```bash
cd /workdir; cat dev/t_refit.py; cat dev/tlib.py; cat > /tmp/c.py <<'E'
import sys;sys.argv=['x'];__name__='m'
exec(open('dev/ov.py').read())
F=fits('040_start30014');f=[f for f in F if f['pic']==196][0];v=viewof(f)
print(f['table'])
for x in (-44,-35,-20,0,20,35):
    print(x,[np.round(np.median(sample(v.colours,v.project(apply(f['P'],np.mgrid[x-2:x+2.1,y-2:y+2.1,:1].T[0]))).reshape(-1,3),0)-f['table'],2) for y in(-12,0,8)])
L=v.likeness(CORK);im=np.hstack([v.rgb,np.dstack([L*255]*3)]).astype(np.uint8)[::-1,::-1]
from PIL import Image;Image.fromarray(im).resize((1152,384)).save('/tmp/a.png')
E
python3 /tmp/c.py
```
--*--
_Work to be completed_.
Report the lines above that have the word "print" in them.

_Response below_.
print(f['table'])
    print(x,[np.round(np.median(sample(v.colours,v.project(apply(f['P'],np.mgrid[x-2:x+2.1,y-2:y+2.1,:1].T[0]))).reshape(-1,3),0)-f['table'],2) for y in(-12,0,8)])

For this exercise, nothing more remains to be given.